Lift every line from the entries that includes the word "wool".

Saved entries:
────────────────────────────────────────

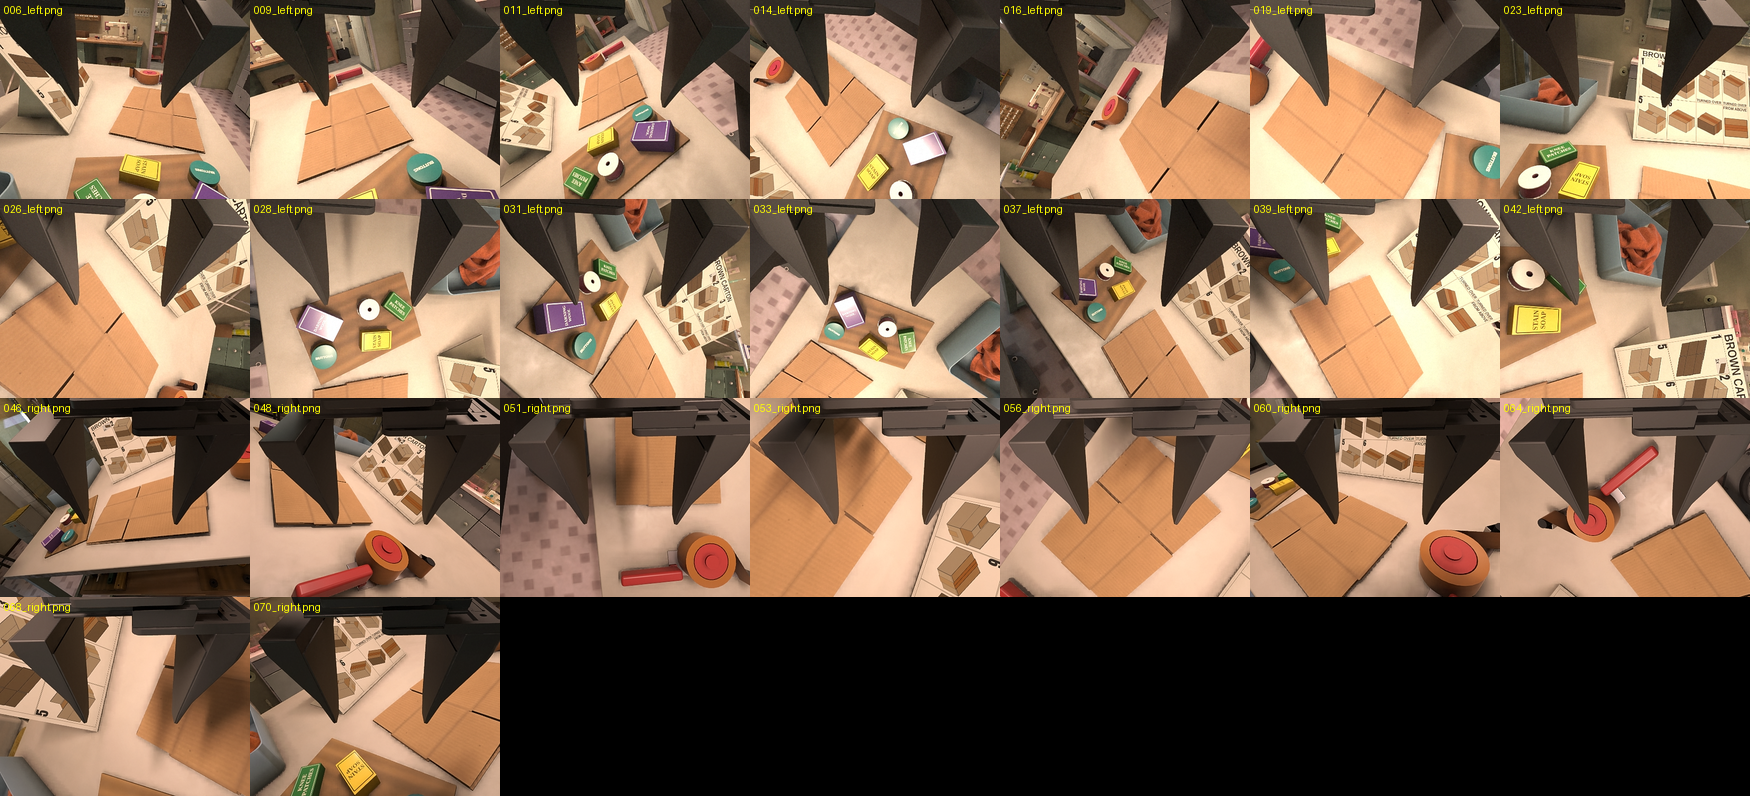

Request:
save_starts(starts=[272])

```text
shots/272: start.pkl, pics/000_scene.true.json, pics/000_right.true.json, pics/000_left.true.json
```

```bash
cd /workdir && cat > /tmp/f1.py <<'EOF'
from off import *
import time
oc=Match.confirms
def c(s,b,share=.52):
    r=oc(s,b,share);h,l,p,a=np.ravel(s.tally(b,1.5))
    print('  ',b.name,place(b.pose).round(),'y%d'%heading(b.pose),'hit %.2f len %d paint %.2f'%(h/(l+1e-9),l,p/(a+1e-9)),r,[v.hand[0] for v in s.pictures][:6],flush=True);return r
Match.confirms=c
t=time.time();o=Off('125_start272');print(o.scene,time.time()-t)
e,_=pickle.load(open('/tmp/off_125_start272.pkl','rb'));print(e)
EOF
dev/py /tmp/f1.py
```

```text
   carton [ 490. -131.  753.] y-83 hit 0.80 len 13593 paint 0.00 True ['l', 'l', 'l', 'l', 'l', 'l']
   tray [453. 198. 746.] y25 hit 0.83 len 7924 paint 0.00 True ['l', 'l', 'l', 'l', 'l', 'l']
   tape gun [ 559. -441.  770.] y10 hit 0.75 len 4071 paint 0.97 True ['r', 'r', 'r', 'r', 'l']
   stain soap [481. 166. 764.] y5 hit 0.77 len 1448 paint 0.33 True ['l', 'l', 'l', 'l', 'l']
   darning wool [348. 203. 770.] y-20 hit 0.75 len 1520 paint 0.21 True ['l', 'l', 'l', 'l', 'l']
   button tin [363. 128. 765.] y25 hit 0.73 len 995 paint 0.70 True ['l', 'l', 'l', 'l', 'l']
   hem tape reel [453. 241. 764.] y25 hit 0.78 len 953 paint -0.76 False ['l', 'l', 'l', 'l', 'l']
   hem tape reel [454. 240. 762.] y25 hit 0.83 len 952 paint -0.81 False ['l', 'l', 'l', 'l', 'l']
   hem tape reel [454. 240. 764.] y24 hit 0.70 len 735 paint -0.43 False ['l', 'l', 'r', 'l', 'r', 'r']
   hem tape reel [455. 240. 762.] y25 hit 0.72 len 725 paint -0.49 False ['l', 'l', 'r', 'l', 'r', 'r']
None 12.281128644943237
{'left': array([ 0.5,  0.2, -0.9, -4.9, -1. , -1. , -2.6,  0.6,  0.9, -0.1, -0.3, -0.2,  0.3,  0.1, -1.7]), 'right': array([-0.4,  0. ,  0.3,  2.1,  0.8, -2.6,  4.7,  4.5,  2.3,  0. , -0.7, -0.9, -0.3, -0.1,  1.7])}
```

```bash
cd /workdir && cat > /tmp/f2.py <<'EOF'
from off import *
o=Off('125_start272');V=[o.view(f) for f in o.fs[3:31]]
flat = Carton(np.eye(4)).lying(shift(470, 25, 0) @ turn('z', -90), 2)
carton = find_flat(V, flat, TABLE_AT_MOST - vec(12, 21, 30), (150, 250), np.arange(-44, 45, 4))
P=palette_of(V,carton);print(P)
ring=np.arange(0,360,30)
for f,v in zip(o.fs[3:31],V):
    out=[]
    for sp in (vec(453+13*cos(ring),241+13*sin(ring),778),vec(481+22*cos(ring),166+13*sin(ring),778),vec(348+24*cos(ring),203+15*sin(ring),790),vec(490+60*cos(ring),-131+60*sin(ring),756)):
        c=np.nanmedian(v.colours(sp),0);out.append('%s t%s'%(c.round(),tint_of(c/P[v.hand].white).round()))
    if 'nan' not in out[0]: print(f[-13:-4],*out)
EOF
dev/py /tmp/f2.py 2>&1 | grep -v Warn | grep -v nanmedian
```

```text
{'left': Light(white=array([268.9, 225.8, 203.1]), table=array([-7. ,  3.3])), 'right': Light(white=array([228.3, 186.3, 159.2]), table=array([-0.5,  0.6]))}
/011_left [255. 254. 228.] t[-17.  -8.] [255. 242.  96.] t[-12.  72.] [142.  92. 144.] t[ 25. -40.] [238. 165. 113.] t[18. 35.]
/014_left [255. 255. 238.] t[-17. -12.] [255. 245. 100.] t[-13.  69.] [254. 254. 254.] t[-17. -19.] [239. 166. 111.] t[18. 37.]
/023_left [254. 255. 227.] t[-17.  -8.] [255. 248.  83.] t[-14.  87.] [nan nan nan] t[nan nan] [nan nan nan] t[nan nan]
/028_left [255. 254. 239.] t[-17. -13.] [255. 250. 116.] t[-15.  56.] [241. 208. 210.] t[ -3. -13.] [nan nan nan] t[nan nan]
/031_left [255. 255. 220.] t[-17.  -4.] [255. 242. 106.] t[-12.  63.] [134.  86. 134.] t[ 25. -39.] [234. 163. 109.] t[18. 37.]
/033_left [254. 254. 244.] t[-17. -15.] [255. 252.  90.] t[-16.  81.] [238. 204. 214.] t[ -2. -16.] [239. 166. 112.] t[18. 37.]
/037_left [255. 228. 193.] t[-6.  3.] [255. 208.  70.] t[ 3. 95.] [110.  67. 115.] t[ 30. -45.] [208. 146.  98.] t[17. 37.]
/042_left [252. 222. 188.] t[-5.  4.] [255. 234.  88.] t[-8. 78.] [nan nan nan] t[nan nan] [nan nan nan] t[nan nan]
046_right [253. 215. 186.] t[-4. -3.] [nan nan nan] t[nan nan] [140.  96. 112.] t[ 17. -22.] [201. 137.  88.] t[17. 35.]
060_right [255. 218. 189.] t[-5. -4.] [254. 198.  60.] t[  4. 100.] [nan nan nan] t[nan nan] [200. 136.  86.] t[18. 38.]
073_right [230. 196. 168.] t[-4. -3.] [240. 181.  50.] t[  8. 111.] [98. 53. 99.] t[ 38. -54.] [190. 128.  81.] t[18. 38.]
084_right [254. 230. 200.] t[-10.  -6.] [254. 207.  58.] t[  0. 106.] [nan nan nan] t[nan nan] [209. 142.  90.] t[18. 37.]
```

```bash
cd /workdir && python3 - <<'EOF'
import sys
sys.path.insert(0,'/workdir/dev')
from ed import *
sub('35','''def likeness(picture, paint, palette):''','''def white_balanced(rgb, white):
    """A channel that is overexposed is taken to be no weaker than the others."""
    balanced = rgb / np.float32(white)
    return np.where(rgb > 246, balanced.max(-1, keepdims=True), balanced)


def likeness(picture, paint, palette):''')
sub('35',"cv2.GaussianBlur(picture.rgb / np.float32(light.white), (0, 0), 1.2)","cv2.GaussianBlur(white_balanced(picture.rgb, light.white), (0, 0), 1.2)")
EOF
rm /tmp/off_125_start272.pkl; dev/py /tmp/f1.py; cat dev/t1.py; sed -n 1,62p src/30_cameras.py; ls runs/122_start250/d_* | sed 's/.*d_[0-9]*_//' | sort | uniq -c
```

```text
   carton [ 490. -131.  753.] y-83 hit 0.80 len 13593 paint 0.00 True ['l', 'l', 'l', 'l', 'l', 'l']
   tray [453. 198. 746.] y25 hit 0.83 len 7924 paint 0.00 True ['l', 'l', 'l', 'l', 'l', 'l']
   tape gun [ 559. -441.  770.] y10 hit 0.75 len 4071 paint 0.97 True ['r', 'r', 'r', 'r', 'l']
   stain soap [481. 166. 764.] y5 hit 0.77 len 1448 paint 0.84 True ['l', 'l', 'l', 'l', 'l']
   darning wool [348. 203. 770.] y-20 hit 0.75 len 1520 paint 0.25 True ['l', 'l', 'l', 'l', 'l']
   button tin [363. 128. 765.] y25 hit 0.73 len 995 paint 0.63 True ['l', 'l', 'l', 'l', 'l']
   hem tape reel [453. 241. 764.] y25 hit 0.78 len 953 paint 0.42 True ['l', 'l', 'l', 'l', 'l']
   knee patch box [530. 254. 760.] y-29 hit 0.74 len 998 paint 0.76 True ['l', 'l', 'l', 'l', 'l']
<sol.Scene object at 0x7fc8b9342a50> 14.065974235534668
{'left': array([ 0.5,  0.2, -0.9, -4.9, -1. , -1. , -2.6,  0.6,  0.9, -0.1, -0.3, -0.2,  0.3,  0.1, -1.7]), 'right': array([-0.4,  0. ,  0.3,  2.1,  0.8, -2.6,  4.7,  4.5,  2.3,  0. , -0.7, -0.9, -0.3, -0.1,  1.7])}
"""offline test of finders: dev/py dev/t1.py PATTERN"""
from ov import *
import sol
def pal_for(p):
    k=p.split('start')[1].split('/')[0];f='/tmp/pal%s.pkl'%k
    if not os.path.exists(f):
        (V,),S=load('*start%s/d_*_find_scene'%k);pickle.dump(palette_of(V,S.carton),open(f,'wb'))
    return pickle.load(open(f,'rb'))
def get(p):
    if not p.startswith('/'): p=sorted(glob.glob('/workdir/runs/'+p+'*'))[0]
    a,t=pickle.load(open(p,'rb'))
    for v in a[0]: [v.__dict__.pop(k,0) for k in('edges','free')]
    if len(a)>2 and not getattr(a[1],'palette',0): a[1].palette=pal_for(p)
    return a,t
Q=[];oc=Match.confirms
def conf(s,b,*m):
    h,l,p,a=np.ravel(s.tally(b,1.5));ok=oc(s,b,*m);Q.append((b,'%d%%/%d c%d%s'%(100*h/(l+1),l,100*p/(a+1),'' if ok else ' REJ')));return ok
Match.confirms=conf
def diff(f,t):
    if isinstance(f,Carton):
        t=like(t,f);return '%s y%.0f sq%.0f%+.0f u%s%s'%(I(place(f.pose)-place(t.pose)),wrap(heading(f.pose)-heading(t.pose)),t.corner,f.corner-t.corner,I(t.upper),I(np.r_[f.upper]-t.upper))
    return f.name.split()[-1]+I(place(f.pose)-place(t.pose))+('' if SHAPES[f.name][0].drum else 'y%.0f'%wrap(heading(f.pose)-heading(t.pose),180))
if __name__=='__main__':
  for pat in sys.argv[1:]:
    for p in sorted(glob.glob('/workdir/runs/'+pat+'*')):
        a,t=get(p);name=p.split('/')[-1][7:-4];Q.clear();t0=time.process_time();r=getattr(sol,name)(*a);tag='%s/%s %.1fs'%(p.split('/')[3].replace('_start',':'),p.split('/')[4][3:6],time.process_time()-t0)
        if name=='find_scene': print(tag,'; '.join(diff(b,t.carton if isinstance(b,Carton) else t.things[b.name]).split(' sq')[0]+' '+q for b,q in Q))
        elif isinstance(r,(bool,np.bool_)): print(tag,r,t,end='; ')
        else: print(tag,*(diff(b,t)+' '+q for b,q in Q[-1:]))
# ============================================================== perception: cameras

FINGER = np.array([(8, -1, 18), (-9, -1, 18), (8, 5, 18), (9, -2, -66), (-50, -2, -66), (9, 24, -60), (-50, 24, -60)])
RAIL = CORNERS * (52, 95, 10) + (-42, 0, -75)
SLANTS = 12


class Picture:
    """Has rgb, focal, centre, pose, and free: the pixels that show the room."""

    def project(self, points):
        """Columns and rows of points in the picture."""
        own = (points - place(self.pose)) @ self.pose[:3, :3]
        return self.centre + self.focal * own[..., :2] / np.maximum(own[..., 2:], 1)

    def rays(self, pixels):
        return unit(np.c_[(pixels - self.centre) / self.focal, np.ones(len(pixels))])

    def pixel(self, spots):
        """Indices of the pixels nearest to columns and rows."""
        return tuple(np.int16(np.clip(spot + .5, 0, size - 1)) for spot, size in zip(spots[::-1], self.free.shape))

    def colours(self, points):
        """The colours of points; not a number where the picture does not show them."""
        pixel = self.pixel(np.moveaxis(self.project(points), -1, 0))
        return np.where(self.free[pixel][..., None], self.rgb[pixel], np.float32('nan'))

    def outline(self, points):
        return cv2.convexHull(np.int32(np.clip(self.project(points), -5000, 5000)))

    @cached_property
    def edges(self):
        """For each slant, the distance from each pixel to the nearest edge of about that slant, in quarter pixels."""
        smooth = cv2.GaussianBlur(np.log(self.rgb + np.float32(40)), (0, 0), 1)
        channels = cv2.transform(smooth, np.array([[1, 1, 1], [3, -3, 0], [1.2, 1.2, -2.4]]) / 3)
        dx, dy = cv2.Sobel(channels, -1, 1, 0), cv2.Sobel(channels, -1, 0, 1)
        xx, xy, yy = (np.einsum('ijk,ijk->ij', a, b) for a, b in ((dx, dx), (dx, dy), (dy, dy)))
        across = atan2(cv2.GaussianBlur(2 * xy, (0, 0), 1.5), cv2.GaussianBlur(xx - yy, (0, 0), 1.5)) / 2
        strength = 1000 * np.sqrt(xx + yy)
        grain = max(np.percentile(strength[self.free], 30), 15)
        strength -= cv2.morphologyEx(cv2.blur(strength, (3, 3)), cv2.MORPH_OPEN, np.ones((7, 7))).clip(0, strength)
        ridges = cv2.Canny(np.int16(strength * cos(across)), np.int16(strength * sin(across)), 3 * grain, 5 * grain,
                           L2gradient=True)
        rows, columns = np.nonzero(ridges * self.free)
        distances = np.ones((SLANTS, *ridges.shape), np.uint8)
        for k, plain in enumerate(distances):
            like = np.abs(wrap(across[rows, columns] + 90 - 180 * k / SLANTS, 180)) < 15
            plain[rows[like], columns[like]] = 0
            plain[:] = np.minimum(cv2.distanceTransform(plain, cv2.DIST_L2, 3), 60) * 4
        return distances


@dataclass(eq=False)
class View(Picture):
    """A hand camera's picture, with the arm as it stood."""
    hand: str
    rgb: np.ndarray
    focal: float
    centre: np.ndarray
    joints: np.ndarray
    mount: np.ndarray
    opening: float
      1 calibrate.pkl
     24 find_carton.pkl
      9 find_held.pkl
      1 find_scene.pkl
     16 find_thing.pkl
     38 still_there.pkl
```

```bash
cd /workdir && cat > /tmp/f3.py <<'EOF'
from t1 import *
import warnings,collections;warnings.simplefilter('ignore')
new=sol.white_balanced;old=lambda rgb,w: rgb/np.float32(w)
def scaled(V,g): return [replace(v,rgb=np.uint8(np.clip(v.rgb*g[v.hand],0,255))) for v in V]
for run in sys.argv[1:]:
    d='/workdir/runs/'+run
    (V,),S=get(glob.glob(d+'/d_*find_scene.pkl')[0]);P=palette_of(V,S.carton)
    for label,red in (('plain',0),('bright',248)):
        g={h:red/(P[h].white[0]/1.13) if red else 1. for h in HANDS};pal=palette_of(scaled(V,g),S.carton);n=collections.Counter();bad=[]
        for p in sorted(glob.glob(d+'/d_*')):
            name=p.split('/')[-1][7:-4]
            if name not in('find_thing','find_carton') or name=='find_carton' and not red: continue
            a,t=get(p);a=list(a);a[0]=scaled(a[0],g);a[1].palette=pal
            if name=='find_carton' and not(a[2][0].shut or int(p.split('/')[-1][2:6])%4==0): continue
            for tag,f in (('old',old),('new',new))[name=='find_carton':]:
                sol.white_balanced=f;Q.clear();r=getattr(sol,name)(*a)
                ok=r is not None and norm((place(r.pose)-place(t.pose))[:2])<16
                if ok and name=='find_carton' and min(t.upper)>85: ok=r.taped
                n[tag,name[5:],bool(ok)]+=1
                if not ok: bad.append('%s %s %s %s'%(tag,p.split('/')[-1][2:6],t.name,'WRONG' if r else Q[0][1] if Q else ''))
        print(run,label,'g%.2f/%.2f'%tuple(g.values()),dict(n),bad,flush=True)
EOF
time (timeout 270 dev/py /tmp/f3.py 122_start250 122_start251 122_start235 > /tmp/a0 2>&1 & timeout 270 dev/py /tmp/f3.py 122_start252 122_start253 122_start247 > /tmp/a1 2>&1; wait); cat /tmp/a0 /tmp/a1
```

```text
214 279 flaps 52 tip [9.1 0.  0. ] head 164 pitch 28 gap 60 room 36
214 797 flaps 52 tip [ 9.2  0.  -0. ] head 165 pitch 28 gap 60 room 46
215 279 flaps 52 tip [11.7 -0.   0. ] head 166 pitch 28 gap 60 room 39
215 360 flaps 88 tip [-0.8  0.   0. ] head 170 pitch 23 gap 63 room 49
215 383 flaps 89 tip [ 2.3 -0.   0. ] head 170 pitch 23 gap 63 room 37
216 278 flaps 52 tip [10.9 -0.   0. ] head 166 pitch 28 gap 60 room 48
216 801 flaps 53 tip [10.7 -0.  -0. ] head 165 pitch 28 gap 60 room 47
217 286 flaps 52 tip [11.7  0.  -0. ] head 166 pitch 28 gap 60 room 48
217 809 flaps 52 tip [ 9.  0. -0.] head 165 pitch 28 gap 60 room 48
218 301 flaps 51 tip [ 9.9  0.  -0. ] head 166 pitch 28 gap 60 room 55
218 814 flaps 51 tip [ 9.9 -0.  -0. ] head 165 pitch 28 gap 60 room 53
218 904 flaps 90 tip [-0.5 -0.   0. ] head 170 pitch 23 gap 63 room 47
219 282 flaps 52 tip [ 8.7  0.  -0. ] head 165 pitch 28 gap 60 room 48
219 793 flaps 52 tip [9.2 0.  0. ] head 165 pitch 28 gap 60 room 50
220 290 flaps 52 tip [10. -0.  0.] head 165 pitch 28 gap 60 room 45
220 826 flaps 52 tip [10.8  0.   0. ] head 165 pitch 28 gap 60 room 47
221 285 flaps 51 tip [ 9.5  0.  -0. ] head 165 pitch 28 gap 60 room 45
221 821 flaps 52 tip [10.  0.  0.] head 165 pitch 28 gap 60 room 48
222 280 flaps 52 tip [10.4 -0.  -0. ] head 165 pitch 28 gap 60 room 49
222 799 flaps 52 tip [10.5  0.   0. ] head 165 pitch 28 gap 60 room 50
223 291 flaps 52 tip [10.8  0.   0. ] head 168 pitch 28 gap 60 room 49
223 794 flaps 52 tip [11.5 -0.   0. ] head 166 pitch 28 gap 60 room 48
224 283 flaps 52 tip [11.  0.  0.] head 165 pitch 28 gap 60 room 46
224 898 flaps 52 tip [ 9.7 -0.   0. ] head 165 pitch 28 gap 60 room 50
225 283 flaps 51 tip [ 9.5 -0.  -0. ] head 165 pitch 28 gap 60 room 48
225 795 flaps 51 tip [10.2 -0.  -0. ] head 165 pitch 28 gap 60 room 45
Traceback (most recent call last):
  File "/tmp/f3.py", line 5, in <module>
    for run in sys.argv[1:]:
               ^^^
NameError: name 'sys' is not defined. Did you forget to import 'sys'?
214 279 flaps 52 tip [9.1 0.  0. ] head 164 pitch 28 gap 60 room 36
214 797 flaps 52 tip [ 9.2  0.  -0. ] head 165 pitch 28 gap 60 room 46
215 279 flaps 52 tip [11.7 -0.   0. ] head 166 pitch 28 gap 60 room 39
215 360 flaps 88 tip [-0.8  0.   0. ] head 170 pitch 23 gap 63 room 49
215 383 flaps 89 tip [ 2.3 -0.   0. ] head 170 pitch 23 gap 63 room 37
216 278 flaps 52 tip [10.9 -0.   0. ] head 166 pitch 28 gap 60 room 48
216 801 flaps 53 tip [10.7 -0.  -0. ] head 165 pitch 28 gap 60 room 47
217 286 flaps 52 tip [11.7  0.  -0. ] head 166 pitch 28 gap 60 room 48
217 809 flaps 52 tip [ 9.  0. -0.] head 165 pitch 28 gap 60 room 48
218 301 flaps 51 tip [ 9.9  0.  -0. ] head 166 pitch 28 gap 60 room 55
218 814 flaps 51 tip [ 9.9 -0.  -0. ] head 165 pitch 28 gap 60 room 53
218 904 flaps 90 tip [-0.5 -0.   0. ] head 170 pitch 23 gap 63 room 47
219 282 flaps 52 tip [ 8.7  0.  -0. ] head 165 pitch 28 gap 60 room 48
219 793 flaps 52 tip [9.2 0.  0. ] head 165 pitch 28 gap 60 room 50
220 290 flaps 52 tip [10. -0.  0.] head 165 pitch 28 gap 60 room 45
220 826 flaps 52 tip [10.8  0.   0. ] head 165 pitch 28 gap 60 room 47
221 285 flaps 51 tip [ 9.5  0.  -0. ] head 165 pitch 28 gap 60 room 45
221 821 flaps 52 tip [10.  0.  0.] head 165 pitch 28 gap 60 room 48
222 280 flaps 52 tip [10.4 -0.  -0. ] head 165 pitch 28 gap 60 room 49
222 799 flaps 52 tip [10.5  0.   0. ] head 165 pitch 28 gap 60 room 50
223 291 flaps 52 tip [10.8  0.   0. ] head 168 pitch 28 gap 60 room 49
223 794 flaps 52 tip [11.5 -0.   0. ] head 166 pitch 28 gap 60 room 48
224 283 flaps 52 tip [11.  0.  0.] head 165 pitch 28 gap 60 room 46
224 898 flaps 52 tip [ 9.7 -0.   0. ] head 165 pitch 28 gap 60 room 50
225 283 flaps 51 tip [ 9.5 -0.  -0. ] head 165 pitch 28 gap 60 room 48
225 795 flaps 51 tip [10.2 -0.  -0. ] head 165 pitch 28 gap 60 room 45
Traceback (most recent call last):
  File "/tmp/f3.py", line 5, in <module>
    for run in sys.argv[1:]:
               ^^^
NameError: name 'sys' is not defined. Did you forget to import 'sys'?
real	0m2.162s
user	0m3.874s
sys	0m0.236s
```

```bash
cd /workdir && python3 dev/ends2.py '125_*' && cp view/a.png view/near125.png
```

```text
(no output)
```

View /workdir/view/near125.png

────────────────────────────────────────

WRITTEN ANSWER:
   darning wool [348. 203. 770.] y-20 hit 0.75 len 1520 paint 0.21 True ['l', 'l', 'l', 'l', 'l']
   darning wool [348. 203. 770.] y-20 hit 0.75 len 1520 paint 0.25 True ['l', 'l', 'l', 'l', 'l']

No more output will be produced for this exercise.